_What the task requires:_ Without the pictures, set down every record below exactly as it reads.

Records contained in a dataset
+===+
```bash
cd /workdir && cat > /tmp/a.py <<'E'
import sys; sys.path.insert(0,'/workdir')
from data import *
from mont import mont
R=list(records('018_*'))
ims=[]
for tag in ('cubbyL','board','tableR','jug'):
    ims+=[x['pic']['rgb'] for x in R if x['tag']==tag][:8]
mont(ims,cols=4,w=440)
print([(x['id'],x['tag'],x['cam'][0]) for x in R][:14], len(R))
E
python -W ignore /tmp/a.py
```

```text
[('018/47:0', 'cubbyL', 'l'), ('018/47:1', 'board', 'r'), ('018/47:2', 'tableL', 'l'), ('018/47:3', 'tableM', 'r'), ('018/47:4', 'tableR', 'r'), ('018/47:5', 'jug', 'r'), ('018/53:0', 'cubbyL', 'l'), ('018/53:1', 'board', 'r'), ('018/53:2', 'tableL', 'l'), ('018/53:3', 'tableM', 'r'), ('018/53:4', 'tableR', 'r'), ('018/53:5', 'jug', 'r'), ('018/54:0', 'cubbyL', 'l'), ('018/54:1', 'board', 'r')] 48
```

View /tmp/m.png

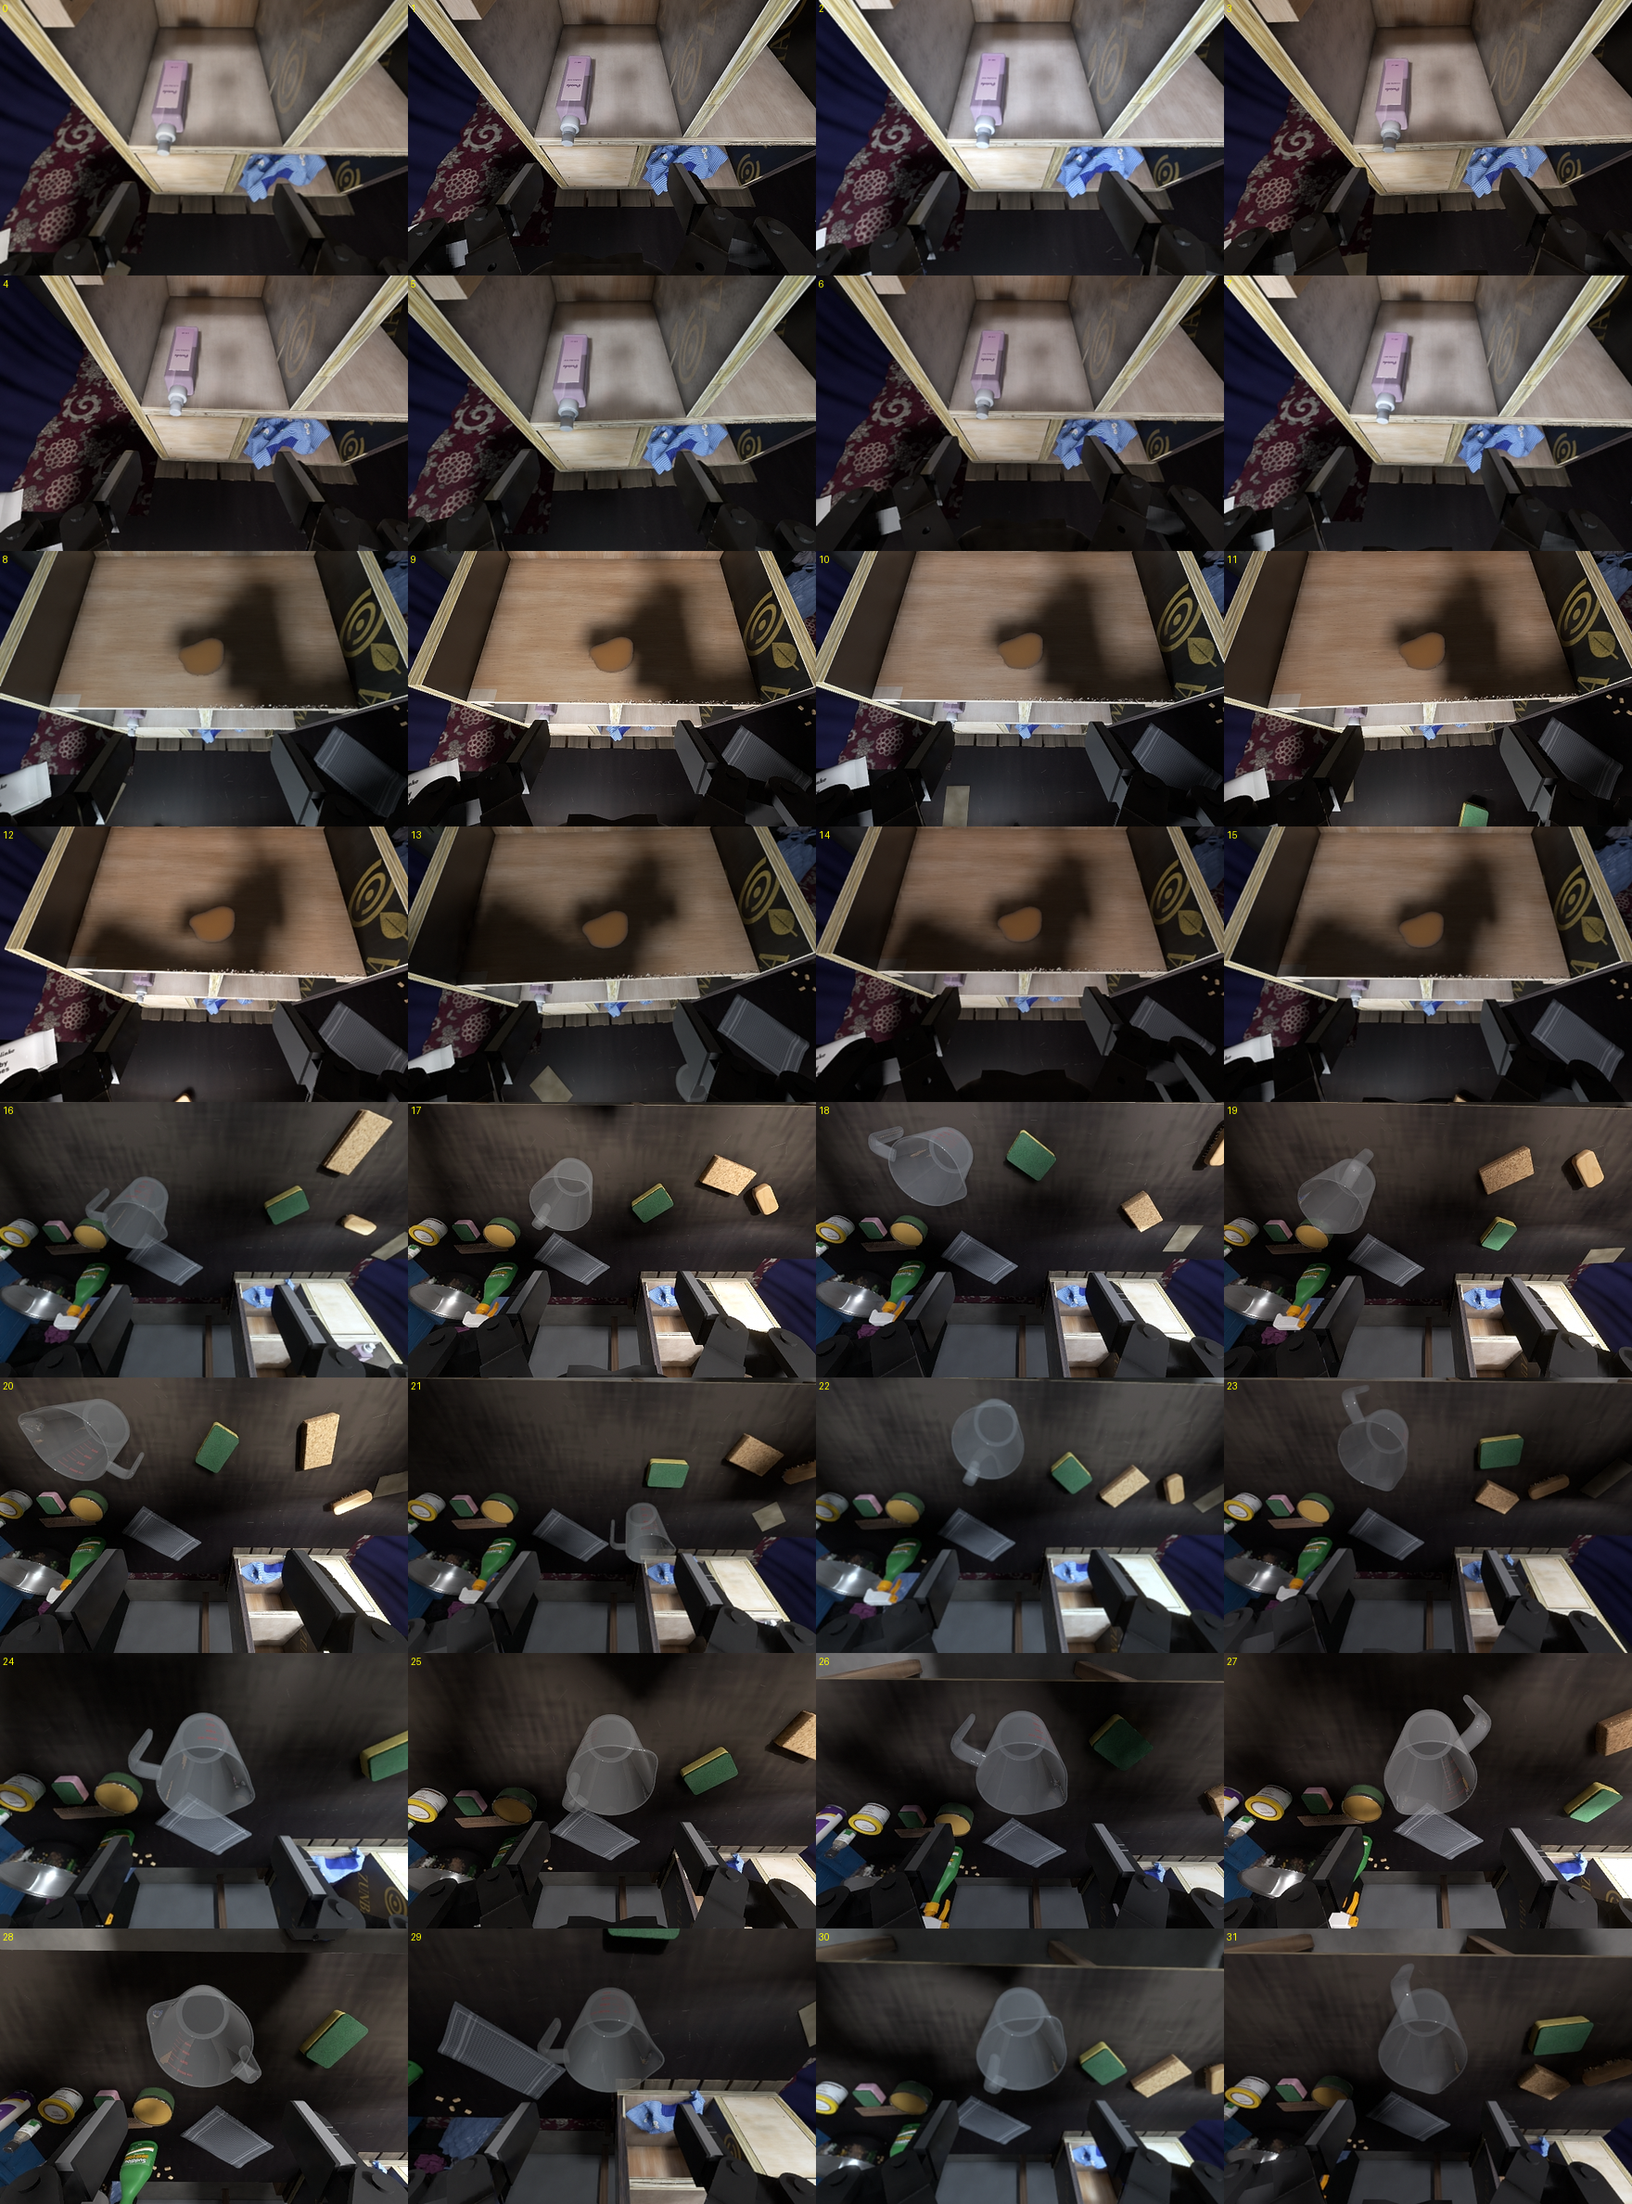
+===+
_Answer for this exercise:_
```bash
cd /workdir && cat > /tmp/a.py <<'E'
import sys; sys.path.insert(0,'/workdir')
from data import *
from mont import mont
R=list(records('018_*'))
ims=[]
for tag in ('cubbyL','board','tableR','jug'):
    ims+=[x['pic']['rgb'] for x in R if x['tag']==tag][:8]
mont(ims,cols=4,w=440)
print([(x['id'],x['tag'],x['cam'][0]) for x in R][:14], len(R))
E
python -W ignore /tmp/a.py
```

```text
[('018/47:0', 'cubbyL', 'l'), ('018/47:1', 'board', 'r'), ('018/47:2', 'tableL', 'l'), ('018/47:3', 'tableM', 'r'), ('018/47:4', 'tableR', 'r'), ('018/47:5', 'jug', 'r'), ('018/53:0', 'cubbyL', 'l'), ('018/53:1', 'board', 'r'), ('018/53:2', 'tableL', 'l'), ('018/53:3', 'tableM', 'r'), ('018/53:4', 'tableR', 'r'), ('018/53:5', 'jug', 'r'), ('018/54:0', 'cubbyL', 'l'), ('018/54:1', 'board', 'r')] 48
```

View /tmp/m.png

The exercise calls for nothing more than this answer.